Innombrables sont les épisodes de sa vie qui témoignent de sa résolution, mais son dévouement au shogun Tokugawa Yoshinobu, qui fut un temps son maître, est particulièrement significatif. Shibusawa pensait que, au moment même où le pays prenait une nouvelle direction, il était essentiel de garder une vision claire du passé. Il entreprit à ses propres frais de compiler une biographie de l’ancien shogun, qu’il publia en 1918, après y avoir travaillé pendant un quart de siècle. Outre cela, il œuvra inlassablement à la restauration du prestige de Yoshinobu, et ce sont ces exhortations qui incitèrent le gouvernement de Meiji à laisser Yoshinobu revenir d’exil et à lui conférer le titre de duc.
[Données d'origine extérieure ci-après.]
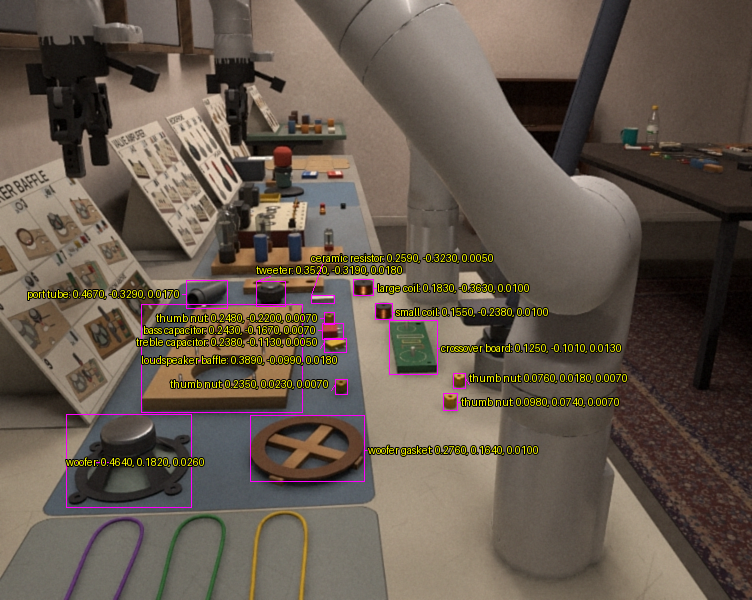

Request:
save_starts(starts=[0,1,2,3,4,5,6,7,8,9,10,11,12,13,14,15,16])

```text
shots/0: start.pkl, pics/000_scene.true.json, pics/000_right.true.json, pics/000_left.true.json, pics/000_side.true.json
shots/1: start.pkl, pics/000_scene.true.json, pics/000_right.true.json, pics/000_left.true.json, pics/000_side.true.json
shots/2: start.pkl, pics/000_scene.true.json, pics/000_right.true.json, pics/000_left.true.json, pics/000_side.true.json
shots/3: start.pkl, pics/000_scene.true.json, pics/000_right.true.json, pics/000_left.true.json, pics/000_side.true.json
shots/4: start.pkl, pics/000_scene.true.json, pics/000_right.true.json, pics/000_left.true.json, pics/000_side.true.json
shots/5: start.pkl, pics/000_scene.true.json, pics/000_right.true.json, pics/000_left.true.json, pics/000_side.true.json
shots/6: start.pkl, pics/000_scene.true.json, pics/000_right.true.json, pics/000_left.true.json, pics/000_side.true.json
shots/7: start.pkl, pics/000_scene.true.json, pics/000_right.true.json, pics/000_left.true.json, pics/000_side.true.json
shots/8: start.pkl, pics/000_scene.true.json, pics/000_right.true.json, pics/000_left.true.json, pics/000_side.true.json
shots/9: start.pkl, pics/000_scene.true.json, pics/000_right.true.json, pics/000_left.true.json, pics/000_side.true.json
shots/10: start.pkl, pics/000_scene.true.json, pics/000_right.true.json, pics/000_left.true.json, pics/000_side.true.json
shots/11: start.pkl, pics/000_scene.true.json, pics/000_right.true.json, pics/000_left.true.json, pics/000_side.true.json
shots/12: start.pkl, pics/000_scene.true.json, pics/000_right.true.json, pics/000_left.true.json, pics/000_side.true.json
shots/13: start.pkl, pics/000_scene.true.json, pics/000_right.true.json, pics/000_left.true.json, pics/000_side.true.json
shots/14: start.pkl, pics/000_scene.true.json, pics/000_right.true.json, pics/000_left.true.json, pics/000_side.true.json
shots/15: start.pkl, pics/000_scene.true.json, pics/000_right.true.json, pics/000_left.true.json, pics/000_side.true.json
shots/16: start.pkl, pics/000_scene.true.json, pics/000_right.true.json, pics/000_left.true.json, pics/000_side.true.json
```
Inoue parle en ces termes de l’importance de la biographie rédigée par Shibusawa : « L’ouvrage ne se contente pas de retracer l’histoire de Yoshinobu, il fait aussi le récit de la période tumultueuse qui a conduit à la Restauration de Meiji et l’a directement suivie. Shibusawa n’était pas immunisé contre les changements qui avaient lieu à l’époque, mais il était viscéralement loyal. Je pense que la grande quantité de temps et de ressources qu’il a consacrée à la collecte et à l’examen de montagnes de documents témoigne de la fermeté de ses idées et de ses convictions. »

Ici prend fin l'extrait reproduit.